“How did you go bankrupt?”
“Two ways. Gradually, then suddenly.”
This exchange in Ernest Hemingway’s The Sun Also Rises comes to mind whenever another corporate calamity strikes. The end, when it arrives, is often dramatic and apparently sudden. On closer inspection it turns out that the signs of decay have been visible for quite a while.
Thomas Cook issued two profits warnings last year, and in May revealed it was carrying huge amounts of debt – around £1.2bn. It also had to write down the value of its 2007 acquisition MyTravel by £1.1bn. It struggled through the summer to achieve a recapitalisation deal, but this crumbled over the weekend when the necessary funds could not be raised.
The immediate outlook is bleak for 21,000 employees (9,000 in the UK), 150,000 stranded UK customers and another 350,000 customers around the world. The tourist industry in popular destinations such as the Canary Islands, the Balearics and Turkey also faces worrying consequences.
But it’s not bad news for everyone. The pain of liquidation will not be felt so severely by those Thomas Cook executives who have done rather well for themselves in the past few years. Almost £20m has been paid out in bonuses. The chief executive, Peter Fankhauser, has been paid more than £8m over the past five years, including a bonus of £2.9m four years ago. With hindsight, this “performance related” bonus may have been a bit too generous and premature.

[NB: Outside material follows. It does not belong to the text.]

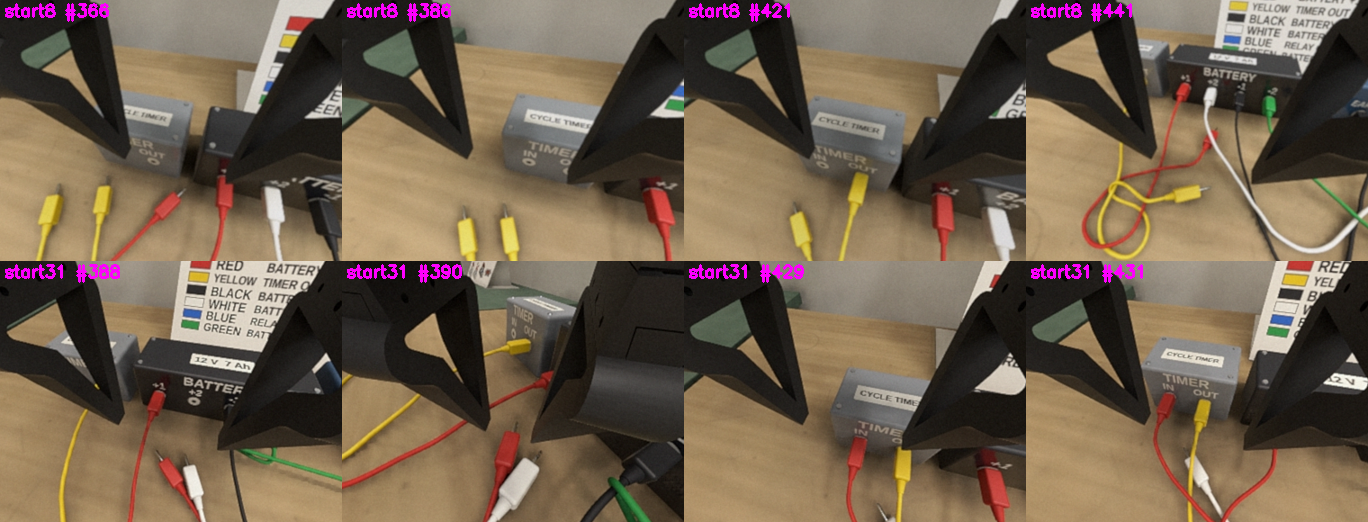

Lots of things combined to bring the company down. An old business model, with expensive to run high-street branches, could not compete in the age of the internet – when customers try to find their own holidays online. A hot summer last year was blamed for putting off potential customers, and Brexit uncertainty may have encouraged many Brits to rediscover the joys of holidaying at home.
The debts were too high and the revenue too low. This is not a recipe for business success. Thomas Cook’s Anglo-German rival, Tui, has much lower levels of debt and more cash to invest in marketing and updating its assets. There was only ever going to be one winner and one loser. (In fact, there has been another big winner: the hedge funds which have been “shorting” Thomas Cook shares – making speculative and lucrative bets on the company’s falling share price.)
Gradually, then suddenly. At this point it is customary to refer to the image of a frog slowly being boiled to death in steadily heating water – a pity, as research shows that frogs in fact hop out of heating water at the first available opportunity. In this way our amphibian friends display greater intelligence and more intellectual honesty than many a corporate leadership team.
Sometimes you have to read the writing on the wall. You have to be honest that your business is failing and quite possibly finished, and manage an elegant decline rather than making futile and costly gestures of defiance. It is wrong to continue drawing huge salaries – and bonuses, for goodness sake – when you are, in fact, losing height rapidly: prepare for an emergency landing and hope you don’t crash.
The management guru Jim Collins urges business leaders to “confront the brutal facts” of any situation. Deal with the reality. Wishful thinking – our prime minister might call this being much more “positive” – is not a substitute for a practical strategy that is based on the facts in front of you. Thomas Cook bosses hoped their business would revive without really changing how they operated – with too much debt and no banks willing to help them restructure, it was clear no one really believed in what they were doing.
The immediate crisis for Thomas Cook staff and customers is severe. Newly redundant workers are continuing to help grounded passengers, unpaid, while holiday plans are ruined and people worry about getting home in time for work or caring responsibilities. A lot of people are affected when a business goes down. Business leaders need to be more concerned about the services they provide and the jobs they create and sustain than the salaries they draw.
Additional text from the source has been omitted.